Similarly, as explained above, the facts in this case indicate that Eisenberry did not receive regular pay for his employment, but instead occasional gas money and hay to feed his animals as Shaw could provide it. Eisenberry did not work on a fixed schedule, and future opportunities to cut hay or feed animals did not depend on Eisenberry's willingness to appear when requested. In addition, Eisenberry's motivation for feeding the donkeys does not appear to have been motivated simply by a desire for regular employment. Instead, Eisenberry--retired but experienced in farm labor--appeared to use work at the farm as an opportunity to socialize with his neighbors and be around a type of life with which he was accustomed. Any pay that he received was supplemental and incidental to his larger purpose for spending his time on Shaw's farm. Finally, the evidence indicates that Eisenberry was never on Shaw's payroll, nor did Shaw pay any payroll taxes based on his employment. See also, Busch v. Bientzle, 181 A. 520, 521-22 (Pa. Super.

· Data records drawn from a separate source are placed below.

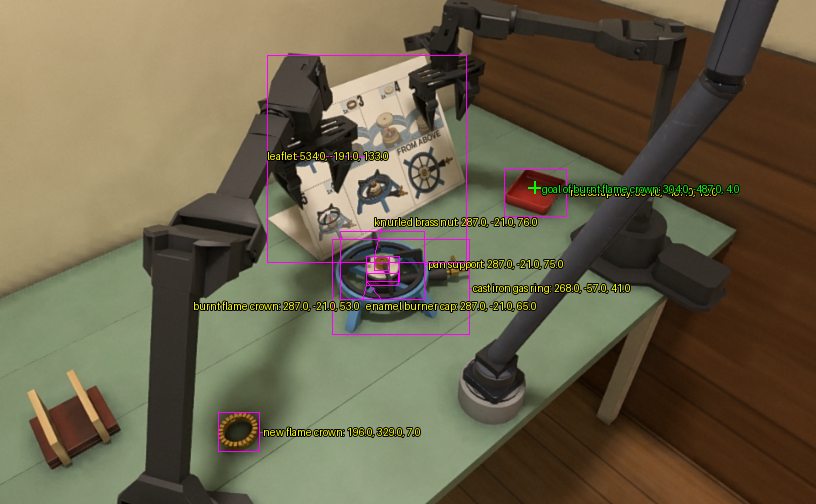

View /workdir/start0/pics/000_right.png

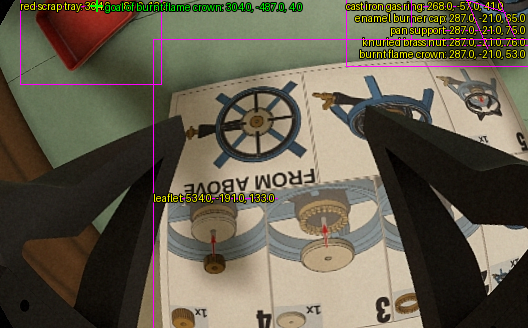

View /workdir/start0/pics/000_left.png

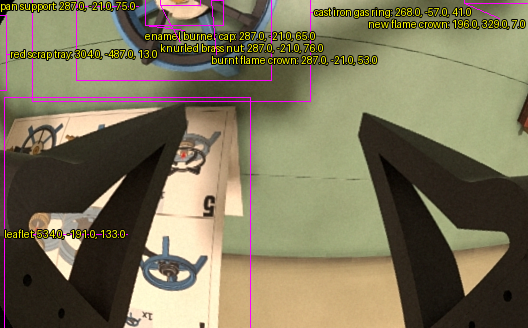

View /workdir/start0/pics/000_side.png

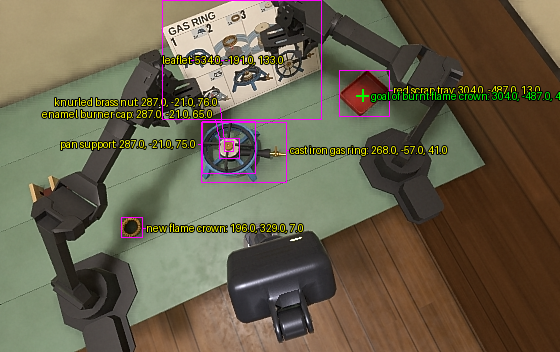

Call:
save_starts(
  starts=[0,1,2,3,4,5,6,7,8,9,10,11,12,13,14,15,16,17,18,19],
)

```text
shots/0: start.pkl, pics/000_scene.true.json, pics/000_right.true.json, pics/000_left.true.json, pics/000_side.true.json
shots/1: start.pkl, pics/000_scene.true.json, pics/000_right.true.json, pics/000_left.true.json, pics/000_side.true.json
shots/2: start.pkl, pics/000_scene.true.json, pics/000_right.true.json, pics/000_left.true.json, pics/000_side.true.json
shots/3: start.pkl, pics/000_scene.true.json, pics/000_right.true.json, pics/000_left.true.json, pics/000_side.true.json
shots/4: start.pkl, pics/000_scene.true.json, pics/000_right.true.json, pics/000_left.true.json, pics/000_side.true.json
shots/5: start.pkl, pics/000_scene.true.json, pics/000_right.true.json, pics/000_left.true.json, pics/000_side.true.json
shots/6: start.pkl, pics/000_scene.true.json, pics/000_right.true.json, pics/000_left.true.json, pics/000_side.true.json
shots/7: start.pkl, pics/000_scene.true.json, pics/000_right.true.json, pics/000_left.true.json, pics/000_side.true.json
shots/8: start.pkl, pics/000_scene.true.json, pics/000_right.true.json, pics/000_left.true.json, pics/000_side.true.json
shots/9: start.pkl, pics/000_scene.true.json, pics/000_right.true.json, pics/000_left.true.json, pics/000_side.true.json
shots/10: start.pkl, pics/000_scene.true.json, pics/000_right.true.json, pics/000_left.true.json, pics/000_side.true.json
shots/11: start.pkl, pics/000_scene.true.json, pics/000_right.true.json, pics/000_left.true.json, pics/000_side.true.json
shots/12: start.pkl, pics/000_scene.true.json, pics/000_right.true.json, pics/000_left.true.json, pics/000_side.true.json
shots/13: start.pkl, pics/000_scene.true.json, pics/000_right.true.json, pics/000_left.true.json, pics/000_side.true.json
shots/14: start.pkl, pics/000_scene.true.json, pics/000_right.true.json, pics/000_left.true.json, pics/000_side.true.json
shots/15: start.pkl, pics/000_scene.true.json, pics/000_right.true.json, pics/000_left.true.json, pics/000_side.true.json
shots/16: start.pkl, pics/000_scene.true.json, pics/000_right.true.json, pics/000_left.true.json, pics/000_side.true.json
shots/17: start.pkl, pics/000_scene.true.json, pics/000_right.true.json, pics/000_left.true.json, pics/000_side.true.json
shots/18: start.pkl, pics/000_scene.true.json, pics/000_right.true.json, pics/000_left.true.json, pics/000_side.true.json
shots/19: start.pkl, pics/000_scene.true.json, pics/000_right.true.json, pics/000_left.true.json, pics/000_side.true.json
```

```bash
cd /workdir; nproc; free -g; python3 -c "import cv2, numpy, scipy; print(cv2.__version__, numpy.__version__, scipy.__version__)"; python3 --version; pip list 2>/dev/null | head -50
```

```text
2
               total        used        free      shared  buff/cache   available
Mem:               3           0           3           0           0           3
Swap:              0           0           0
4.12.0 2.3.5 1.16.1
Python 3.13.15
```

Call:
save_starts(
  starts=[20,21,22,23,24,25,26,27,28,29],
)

Ct. 1935) (plaintiff not an employee because defendant was not "obligated to pay any wages"; employer exerted "[n]o definite control . . . over the plaintiff's movements"; plaintiff could refuse any work assignment; wage received was minimal and no express or implied contract existed for wages existed).

The court therefore concludes that Eisenberry was not an employee at the time of his injury. The employer's liability exclusion does not apply to this case. The court finds that the policy provides defendants coverage for the incident in question. The court will therefore deny the plaintiff's motion for summary judgment on this matter and grant the defendants'.


For the reasons stated above, the court will deny the plaintiff's motion for summary judgment and grant the defendants'. The court determines that the insurance policy provides coverage for defendants in this matter. An appropriate order follows.

No. 3:10cv374


(Judge Munley)


ORDER AND NOW, to wit, this 22nd day of August 2011, the defendants' motion for summary judgment (Doc. 25) is hereby GRANTED. The plaintiff's motion for summary judgment (Doc. 27) is hereby DENIED. The plaintiff's request for a declaratory judgment that the insurance policy in question does not provide coverage to the defendants for the incident in question is hereby DENIED, as the court has determined that the policy does provide coverage.